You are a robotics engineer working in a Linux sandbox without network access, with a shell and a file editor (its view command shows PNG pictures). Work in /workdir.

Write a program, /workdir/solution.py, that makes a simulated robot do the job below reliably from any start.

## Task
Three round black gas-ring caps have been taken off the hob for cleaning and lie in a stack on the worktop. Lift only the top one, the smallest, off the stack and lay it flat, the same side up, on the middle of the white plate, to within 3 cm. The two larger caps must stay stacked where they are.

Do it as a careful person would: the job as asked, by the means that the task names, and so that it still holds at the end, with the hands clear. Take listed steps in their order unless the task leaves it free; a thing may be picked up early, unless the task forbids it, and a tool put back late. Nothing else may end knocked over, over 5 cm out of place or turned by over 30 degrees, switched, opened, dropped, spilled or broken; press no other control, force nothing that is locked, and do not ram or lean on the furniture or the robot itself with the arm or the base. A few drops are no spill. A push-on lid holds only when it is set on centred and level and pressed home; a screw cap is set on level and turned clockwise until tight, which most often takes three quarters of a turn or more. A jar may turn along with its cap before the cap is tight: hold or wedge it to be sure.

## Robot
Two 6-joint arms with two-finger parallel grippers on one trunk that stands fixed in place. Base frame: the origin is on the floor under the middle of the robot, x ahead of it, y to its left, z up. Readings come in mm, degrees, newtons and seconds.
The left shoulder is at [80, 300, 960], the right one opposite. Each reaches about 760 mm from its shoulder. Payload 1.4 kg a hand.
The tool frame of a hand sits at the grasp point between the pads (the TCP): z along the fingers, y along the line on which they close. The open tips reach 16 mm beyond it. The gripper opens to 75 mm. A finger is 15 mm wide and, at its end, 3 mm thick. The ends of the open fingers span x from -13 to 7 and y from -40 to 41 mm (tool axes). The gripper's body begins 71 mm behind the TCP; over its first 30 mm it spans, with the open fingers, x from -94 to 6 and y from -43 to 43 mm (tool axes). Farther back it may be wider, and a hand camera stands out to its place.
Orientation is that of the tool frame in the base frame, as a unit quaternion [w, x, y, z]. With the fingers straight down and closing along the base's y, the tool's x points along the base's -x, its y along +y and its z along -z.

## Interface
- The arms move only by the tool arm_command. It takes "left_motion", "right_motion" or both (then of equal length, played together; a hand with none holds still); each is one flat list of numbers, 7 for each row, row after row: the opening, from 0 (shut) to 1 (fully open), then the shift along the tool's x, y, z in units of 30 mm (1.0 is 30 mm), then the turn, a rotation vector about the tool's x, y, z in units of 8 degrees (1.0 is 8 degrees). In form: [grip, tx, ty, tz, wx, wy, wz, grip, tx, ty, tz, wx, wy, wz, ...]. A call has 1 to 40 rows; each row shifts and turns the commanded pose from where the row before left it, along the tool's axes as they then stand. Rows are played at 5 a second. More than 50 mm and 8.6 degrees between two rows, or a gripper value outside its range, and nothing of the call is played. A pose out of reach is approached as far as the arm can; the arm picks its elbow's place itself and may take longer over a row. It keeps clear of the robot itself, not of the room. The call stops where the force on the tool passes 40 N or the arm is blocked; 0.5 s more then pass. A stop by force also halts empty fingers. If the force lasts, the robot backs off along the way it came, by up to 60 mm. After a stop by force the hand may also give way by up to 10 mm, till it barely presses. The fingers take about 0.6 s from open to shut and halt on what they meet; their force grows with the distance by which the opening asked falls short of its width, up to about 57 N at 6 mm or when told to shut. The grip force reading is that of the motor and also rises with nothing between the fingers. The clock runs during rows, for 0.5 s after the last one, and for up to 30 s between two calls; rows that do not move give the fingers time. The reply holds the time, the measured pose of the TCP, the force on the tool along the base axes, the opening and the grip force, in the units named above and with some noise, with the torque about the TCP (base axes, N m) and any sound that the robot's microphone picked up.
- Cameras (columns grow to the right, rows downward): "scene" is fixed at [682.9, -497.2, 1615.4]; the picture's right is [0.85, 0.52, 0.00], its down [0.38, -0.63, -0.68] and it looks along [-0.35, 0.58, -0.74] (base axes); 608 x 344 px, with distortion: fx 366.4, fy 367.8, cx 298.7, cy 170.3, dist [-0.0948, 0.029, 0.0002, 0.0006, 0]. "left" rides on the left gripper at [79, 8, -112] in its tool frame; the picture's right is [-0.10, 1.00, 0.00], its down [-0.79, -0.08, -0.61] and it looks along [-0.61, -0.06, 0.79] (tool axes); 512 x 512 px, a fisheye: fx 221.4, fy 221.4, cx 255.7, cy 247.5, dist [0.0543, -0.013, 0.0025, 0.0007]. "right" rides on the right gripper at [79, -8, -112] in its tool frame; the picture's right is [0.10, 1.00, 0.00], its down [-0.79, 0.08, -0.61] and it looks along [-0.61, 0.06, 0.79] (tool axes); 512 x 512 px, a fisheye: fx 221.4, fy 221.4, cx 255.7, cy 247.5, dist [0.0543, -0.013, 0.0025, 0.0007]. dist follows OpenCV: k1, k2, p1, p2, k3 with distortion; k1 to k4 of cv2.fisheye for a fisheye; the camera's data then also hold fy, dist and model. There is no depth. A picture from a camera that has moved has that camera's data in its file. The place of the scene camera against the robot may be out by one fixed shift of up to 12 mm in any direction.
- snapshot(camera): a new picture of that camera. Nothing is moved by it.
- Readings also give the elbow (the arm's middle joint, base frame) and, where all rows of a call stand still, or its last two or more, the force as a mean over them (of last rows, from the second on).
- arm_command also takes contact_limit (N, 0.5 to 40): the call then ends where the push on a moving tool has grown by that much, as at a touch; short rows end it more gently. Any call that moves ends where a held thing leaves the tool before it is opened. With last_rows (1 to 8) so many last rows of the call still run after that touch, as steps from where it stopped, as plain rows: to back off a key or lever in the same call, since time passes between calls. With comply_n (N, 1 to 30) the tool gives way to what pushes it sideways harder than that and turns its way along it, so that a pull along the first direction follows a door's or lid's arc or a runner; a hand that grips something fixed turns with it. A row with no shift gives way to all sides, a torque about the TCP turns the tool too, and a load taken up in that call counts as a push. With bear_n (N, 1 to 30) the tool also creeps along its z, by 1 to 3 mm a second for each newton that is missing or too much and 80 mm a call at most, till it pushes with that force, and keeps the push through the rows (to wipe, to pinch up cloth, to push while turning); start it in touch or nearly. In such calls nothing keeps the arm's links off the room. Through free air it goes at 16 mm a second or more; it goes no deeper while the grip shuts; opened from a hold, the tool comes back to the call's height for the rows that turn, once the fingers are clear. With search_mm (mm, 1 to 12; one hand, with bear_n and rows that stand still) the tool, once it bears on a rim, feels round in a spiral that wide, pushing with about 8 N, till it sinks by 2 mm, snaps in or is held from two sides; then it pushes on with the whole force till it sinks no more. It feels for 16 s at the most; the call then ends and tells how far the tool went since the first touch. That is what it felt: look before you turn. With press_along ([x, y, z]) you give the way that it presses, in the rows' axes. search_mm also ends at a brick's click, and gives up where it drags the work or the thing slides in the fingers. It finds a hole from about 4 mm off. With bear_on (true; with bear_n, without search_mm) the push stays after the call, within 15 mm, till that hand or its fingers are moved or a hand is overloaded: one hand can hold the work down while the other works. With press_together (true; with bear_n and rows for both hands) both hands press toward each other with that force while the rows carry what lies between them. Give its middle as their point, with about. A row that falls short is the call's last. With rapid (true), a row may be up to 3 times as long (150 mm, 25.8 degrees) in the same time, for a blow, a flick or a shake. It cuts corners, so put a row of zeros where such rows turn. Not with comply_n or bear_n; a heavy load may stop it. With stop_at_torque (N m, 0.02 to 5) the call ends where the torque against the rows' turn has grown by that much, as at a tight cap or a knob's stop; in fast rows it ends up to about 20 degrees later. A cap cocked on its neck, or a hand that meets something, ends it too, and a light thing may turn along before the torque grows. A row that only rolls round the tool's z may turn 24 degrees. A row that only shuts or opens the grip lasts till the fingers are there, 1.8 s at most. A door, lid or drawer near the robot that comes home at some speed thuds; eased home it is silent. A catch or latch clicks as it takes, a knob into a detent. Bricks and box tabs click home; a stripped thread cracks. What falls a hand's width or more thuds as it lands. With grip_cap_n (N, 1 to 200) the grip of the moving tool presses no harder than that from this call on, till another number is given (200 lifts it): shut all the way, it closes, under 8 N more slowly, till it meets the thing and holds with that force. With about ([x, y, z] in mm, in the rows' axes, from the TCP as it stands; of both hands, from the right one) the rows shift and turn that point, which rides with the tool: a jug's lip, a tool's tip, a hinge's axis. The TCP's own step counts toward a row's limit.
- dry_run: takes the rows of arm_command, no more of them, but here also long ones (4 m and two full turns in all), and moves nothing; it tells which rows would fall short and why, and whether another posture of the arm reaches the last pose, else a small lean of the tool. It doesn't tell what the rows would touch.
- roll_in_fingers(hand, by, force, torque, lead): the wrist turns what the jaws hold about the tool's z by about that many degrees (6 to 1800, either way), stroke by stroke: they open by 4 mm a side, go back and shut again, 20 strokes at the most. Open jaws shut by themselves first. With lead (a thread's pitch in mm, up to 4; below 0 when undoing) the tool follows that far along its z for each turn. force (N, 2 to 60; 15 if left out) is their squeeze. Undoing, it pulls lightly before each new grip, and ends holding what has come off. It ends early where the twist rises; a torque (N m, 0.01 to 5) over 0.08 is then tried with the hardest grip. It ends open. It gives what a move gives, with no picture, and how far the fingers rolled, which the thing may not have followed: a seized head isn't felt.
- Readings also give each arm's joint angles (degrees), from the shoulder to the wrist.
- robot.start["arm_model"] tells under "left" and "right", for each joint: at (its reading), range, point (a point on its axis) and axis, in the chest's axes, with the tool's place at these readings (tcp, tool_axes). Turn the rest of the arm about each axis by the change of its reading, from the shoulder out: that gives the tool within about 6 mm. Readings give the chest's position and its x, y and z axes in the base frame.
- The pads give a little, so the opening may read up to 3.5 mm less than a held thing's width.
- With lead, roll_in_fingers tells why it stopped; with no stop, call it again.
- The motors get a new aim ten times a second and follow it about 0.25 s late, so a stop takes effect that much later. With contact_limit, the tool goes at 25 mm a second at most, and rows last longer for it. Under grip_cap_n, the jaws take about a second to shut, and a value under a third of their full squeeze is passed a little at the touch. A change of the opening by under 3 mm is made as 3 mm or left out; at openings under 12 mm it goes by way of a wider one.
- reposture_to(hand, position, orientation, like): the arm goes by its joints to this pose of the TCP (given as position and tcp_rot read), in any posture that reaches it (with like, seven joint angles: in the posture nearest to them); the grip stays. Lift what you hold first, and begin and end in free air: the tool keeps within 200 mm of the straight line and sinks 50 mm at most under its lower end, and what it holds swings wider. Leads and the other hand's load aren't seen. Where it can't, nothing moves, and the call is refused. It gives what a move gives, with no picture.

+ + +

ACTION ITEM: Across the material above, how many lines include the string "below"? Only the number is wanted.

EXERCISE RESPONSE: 2